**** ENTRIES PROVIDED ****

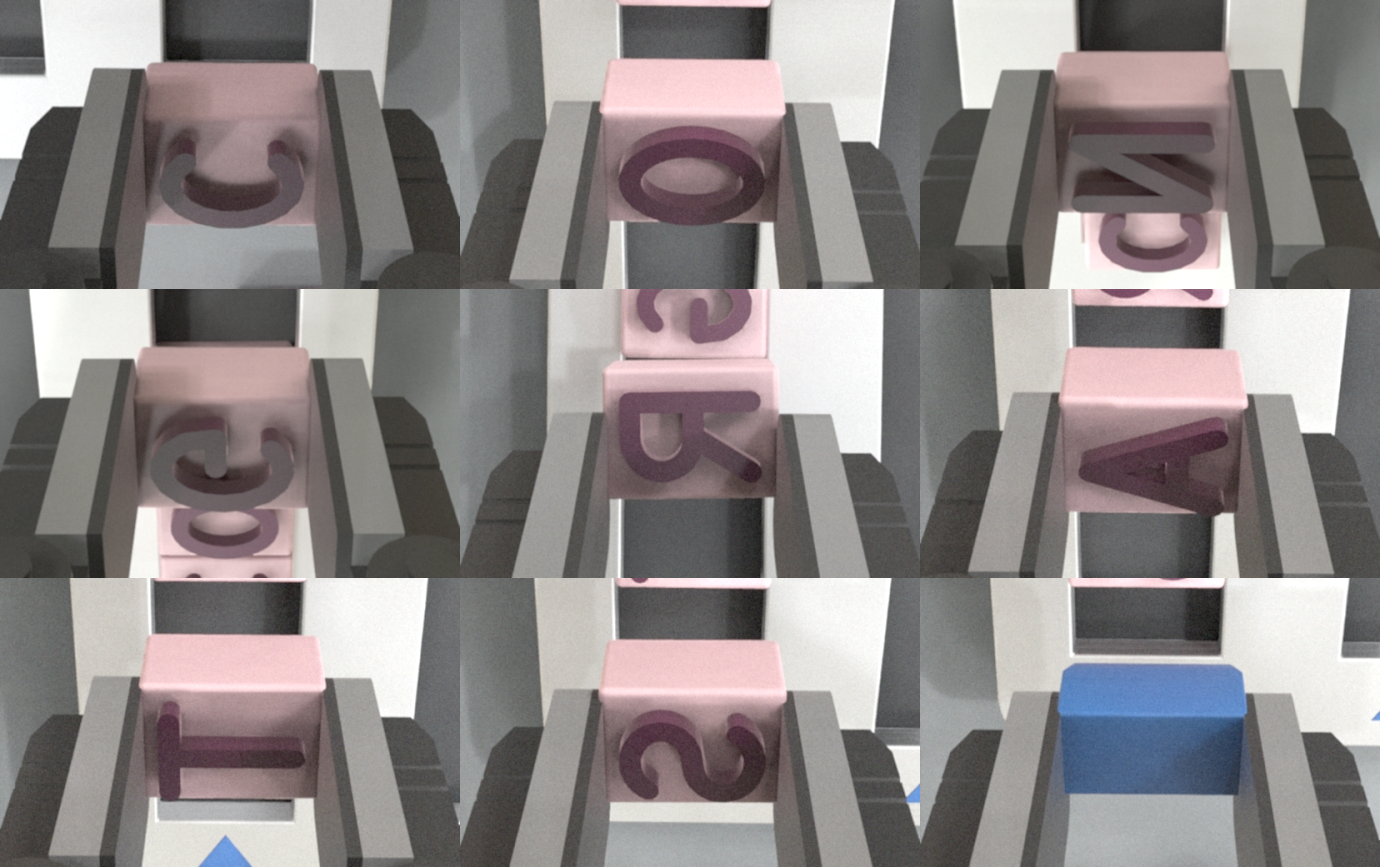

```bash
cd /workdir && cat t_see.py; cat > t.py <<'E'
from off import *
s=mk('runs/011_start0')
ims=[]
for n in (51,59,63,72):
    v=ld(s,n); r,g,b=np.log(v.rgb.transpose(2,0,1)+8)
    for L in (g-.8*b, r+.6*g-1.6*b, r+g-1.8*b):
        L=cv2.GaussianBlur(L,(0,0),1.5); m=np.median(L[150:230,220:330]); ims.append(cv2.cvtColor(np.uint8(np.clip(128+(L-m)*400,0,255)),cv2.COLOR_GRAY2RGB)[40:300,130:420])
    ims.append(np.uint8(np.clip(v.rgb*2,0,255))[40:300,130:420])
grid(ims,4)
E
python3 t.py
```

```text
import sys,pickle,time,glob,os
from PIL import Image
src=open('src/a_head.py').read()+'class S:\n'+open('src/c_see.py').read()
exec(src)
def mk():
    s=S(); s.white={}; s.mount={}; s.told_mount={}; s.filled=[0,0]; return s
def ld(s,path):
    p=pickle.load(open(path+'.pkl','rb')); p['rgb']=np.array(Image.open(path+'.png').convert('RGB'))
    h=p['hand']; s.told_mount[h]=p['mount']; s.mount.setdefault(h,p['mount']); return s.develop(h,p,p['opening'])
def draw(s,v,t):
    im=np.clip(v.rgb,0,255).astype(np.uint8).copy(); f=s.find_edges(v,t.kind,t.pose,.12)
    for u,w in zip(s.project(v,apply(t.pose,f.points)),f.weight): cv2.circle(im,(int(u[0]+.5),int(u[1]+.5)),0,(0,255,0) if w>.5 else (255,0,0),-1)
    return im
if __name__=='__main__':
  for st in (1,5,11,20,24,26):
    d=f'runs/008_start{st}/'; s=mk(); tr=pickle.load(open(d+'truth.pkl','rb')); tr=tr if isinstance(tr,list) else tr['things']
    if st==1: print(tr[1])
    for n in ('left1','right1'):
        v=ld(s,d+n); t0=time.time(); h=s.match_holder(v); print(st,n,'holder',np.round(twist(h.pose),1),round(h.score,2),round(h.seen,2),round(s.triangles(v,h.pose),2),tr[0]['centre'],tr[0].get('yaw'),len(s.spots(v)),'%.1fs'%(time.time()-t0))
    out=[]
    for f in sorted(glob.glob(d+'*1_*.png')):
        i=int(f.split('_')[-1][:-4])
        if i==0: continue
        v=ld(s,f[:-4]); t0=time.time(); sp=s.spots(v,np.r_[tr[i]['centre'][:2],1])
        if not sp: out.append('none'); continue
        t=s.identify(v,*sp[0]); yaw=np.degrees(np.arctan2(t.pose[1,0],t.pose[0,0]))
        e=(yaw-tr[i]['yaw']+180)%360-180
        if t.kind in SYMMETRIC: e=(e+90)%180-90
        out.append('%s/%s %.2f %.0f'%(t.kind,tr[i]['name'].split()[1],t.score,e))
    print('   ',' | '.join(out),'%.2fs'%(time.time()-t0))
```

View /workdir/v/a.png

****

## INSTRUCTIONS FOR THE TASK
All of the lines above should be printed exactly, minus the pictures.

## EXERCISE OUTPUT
```bash
cd /workdir && cat t_see.py; cat > t.py <<'E'
from off import *
s=mk('runs/011_start0')
ims=[]
for n in (51,59,63,72):
    v=ld(s,n); r,g,b=np.log(v.rgb.transpose(2,0,1)+8)
    for L in (g-.8*b, r+.6*g-1.6*b, r+g-1.8*b):
        L=cv2.GaussianBlur(L,(0,0),1.5); m=np.median(L[150:230,220:330]); ims.append(cv2.cvtColor(np.uint8(np.clip(128+(L-m)*400,0,255)),cv2.COLOR_GRAY2RGB)[40:300,130:420])
    ims.append(np.uint8(np.clip(v.rgb*2,0,255))[40:300,130:420])
grid(ims,4)
E
python3 t.py
```

```text
import sys,pickle,time,glob,os
from PIL import Image
src=open('src/a_head.py').read()+'class S:\n'+open('src/c_see.py').read()
exec(src)
def mk():
    s=S(); s.white={}; s.mount={}; s.told_mount={}; s.filled=[0,0]; return s
def ld(s,path):
    p=pickle.load(open(path+'.pkl','rb')); p['rgb']=np.array(Image.open(path+'.png').convert('RGB'))
    h=p['hand']; s.told_mount[h]=p['mount']; s.mount.setdefault(h,p['mount']); return s.develop(h,p,p['opening'])
def draw(s,v,t):
    im=np.clip(v.rgb,0,255).astype(np.uint8).copy(); f=s.find_edges(v,t.kind,t.pose,.12)
    for u,w in zip(s.project(v,apply(t.pose,f.points)),f.weight): cv2.circle(im,(int(u[0]+.5),int(u[1]+.5)),0,(0,255,0) if w>.5 else (255,0,0),-1)
    return im
if __name__=='__main__':
  for st in (1,5,11,20,24,26):
    d=f'runs/008_start{st}/'; s=mk(); tr=pickle.load(open(d+'truth.pkl','rb')); tr=tr if isinstance(tr,list) else tr['things']
    if st==1: print(tr[1])
    for n in ('left1','right1'):
        v=ld(s,d+n); t0=time.time(); h=s.match_holder(v); print(st,n,'holder',np.round(twist(h.pose),1),round(h.score,2),round(h.seen,2),round(s.triangles(v,h.pose),2),tr[0]['centre'],tr[0].get('yaw'),len(s.spots(v)),'%.1fs'%(time.time()-t0))
    out=[]
    for f in sorted(glob.glob(d+'*1_*.png')):
        i=int(f.split('_')[-1][:-4])
        if i==0: continue
        v=ld(s,f[:-4]); t0=time.time(); sp=s.spots(v,np.r_[tr[i]['centre'][:2],1])
        if not sp: out.append('none'); continue
        t=s.identify(v,*sp[0]); yaw=np.degrees(np.arctan2(t.pose[1,0],t.pose[0,0]))
        e=(yaw-tr[i]['yaw']+180)%360-180
        if t.kind in SYMMETRIC: e=(e+90)%180-90
        out.append('%s/%s %.2f %.0f'%(t.kind,tr[i]['name'].split()[1],t.score,e))
    print('   ',' | '.join(out),'%.2fs'%(time.time()-t0))
```

View /workdir/v/a.png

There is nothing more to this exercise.